ティファレトは戦斧の側面を使って何とかその攻撃を防いだものの、押し返すのがやっとで体勢も崩してしまう。それを狙って次の魔物がティファレトへと飛び掛かってきたが、それは男性が槍を横から突きつけて迎撃する。
だが、もう限界だった。一日は保てるだろうか。などと甘く考えていたが、実際は数時間程度でこのありさまだ。もうあとニ三回の攻撃で完全に崩されてしまうだろう。

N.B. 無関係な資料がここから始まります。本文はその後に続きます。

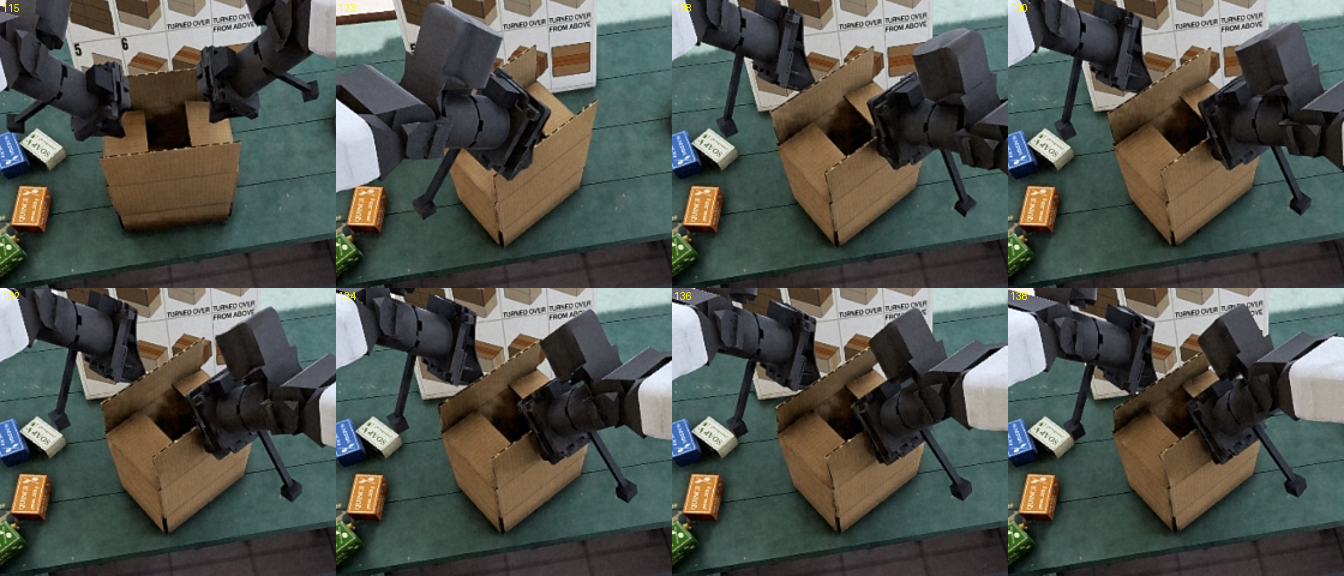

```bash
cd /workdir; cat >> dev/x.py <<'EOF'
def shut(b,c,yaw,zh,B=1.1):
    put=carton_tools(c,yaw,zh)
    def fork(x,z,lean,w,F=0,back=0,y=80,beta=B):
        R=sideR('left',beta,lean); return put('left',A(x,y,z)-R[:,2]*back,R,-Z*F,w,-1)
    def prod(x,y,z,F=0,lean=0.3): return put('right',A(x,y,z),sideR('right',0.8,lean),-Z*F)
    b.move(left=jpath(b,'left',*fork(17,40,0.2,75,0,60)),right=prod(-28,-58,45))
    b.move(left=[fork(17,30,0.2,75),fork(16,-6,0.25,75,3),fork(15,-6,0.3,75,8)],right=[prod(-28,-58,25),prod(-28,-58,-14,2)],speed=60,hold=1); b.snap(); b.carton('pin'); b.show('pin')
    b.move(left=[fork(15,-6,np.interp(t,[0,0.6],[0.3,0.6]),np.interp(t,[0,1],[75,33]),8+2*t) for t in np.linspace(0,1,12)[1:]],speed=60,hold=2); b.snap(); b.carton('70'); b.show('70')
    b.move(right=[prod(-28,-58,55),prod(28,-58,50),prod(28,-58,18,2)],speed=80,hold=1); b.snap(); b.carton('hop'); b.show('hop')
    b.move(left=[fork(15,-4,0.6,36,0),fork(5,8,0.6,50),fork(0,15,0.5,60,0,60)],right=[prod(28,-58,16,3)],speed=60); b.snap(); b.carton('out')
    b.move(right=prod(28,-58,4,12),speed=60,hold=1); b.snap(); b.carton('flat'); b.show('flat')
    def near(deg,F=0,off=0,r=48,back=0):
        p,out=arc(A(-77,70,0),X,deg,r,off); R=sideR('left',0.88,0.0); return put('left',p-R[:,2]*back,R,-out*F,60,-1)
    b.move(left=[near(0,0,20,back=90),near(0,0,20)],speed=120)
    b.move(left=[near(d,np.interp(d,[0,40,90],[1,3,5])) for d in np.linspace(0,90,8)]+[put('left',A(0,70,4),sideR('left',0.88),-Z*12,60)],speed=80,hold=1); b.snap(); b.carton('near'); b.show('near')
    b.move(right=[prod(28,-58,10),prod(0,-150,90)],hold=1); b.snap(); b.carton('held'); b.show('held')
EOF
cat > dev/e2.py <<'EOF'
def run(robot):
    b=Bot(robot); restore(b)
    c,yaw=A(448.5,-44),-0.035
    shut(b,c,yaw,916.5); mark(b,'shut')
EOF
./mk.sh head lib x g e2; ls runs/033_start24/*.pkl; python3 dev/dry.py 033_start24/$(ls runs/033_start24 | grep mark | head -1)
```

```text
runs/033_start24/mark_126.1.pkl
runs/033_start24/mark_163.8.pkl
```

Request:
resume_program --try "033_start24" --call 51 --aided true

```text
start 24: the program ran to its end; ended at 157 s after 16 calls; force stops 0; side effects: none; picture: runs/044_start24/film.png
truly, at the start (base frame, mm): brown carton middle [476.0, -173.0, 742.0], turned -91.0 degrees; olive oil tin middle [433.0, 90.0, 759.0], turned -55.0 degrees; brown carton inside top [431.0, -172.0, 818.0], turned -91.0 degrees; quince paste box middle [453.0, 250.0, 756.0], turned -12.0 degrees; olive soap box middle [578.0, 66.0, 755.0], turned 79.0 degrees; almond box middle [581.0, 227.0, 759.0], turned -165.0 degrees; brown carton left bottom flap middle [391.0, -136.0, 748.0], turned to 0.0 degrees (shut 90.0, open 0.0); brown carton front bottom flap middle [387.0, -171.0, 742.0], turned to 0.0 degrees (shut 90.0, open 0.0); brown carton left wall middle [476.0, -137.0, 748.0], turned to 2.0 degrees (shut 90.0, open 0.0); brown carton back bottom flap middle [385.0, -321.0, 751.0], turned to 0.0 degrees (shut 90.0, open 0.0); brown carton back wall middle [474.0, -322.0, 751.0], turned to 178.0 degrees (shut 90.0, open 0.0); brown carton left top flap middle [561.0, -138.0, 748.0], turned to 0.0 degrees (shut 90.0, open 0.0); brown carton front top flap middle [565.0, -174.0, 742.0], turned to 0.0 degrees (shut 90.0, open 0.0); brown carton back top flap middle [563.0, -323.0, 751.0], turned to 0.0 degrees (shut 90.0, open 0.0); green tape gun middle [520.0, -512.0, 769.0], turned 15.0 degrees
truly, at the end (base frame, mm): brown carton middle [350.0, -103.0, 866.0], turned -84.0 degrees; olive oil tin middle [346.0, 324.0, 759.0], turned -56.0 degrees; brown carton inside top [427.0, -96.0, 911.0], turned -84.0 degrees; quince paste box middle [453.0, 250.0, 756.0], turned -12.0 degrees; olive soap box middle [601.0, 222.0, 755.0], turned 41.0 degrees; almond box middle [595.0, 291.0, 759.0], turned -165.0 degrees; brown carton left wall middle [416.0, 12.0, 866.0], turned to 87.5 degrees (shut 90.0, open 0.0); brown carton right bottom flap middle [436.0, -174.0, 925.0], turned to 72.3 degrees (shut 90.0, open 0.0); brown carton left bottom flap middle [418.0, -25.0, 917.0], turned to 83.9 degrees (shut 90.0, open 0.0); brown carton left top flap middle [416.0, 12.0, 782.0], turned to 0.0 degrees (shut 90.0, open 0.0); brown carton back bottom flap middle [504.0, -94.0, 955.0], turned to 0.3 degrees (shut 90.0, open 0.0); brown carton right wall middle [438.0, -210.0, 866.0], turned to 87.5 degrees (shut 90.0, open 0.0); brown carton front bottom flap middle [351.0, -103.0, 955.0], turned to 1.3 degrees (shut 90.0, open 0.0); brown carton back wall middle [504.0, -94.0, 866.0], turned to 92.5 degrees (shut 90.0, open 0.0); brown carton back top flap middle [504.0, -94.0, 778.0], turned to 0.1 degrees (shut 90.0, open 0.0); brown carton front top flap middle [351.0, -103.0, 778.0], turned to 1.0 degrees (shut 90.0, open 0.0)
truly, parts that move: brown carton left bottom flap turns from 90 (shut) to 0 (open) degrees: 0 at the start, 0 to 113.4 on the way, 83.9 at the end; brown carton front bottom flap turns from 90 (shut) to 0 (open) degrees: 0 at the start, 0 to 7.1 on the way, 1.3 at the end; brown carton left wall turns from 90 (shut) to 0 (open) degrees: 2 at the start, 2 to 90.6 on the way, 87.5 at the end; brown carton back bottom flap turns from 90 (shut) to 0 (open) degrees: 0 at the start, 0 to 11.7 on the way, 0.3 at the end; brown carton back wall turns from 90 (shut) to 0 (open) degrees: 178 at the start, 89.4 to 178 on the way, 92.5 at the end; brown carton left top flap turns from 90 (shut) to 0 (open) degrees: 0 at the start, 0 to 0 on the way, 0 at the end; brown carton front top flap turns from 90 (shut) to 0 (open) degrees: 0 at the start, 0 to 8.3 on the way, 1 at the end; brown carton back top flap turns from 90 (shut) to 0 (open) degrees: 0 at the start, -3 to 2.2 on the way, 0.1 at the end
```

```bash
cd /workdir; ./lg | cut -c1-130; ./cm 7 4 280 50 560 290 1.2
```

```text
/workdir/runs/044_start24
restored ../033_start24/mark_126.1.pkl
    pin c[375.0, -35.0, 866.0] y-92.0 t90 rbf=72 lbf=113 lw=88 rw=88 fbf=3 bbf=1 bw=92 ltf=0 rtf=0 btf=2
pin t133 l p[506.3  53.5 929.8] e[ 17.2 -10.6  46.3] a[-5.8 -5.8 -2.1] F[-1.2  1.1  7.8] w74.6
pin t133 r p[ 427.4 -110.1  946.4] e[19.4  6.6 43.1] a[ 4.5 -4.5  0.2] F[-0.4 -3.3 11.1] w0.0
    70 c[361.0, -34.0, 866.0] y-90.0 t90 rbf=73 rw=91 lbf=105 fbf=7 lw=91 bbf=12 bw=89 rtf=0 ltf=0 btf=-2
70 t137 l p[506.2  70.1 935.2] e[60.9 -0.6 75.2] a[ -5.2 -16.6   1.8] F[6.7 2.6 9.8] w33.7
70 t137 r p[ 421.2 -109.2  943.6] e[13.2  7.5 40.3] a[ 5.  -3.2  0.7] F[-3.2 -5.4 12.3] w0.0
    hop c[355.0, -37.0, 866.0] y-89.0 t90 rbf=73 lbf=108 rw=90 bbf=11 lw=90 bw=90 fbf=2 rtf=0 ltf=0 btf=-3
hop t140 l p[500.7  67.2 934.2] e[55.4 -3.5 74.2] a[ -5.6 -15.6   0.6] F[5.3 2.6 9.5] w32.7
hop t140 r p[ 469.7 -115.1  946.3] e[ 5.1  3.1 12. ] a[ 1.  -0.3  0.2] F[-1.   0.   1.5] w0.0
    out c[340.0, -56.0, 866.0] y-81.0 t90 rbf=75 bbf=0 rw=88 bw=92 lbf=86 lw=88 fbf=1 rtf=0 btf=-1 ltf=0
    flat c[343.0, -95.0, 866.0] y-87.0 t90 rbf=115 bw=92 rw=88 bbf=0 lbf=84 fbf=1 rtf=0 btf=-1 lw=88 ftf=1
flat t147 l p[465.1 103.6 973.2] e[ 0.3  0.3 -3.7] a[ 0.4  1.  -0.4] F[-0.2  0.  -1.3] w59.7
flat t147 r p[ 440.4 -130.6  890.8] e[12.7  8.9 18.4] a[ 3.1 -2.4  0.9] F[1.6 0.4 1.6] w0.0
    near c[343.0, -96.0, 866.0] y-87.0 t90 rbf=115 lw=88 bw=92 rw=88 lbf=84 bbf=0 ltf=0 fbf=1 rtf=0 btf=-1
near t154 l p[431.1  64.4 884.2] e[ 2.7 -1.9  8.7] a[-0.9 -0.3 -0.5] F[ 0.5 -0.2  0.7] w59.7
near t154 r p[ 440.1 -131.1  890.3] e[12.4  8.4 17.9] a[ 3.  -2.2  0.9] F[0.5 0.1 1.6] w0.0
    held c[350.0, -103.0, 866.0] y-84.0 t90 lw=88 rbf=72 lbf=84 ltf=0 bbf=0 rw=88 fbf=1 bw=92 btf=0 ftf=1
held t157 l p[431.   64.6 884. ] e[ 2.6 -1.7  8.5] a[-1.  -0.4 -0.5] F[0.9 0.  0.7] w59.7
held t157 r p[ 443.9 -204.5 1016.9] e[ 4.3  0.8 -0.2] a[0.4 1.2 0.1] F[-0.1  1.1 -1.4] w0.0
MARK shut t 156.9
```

三人ともにそう思った時、地上の魔物へと強力な魔法が放たれ、一掃されたのが分かった。それはセフィラ達だけではなく魔物達も同様で、明らかに地上に居る何かへと怯えた様子を見せている。
その隙を逃さず、ティファレト達は地下に居た魔物達を掃討していく。元々地下に居た魔物は数が少なかったので、それは直ぐに済んだ。
魔物の掃討を終えたセフィラ達は、安堵する余裕もなく地上を警戒する。するとそこへ、男の声が届く。それは記憶にある声より少し大人びてはいるが、聞き間違えるはずがないほどには聞き慣れた声。
その声の主の名前を、セフィラは地下から声を出して呼んだ。